One is about the Tower of Babel. A familiar tale from my Sunday School days in southern Michigan, when as a young boy I was captivated by graphics of a grand edifice of wood-reaching into the clouds-populated with dozens of builders / workers playing out a scene of exaggerated chaos and exasperation. We were warned that this photo teaches us about the consequences of pridefulness. (Which I assumed meant a life balancing on skyscraper beams while wearing costumes from the movie Ben-Hur.)

 

Thinking that mankind may be feeling too big for its britches, God said: "Come, let us go down and confound their speech." And so God scattered them upon the face of the Earth, and confused their languages, so that they would not be able to return to each other, and they left off building the "city," which was called Babel "because God there confounded the language of all the Earth."  I'll be the first to say that not speaking a common language may be more detrimental than the alternative.

 

So consider this: what if the story is not just about the inability to communicate because of language barriers? What if even those who spoke the same language could no longer understand each other; that the breakdown was not just about words and sentences, but deeper. Perhaps this is a story about losing a shared language.

A shared language of the heart.

A shared language to community and a higher cause.

Yes, we do our best to obfuscate any shared language with judgment, prejudice, self-absorption and greed. But we do so to our diminishing.

 

On Friday night I attended a Vashon Allied Arts art event about Elders. Elders are not old people. We have plenty of those. Elders are our repositories of wisdom. And sadly, we are a culture without Elders.

 

At the event, Michael Meade used the illustration of an Ancient Greek theater, where a protagonist wrestles with life. More often than not, choosing to say, "I give my life with no regret, bitterness or self-pity."

 

It is another way of talking about the language of the heart. In this case, authenticity and integrity--or being genuine in your own skin. This is in contrast to those on the stage behind the protagonist, the hypocrites, (literally an "answerer" or "interpreter"). It's how we come by our word hypocrite, implying "feigned feelings or mere acting."

 

The third story is about an old Rabbi teaching his student about God's creation of the human race.  God labored carefully to create man in his image.

After he finished, he felt, oddly, unsatisfied; You see, God wanted to create a being he could relate to, a partner.
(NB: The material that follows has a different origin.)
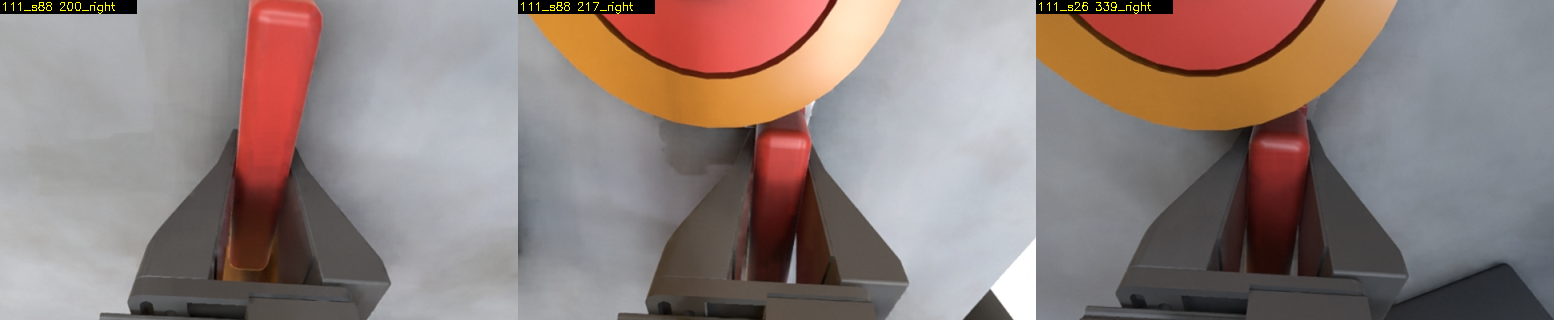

But man was lacking one key attribute that God had-the ability to create. So God made the earth and placed man in its challenging environment. In this environment, man was forced to create-to build shelter, to raise crops, to use fire.

Now man had all the attributes of God.

"I don't understand," the student asked the Rabbi, "Why did God go to all this trouble? Why not just give man creative powers to begin with?"

"Ah," answered the Rabbi, "Creative power is the one thing that cannot be given."

 

Meaning? Creative power comes from within.

Why? Because the impetus to creativity is choice. Not from compulsion or obligation or coercion or oppression.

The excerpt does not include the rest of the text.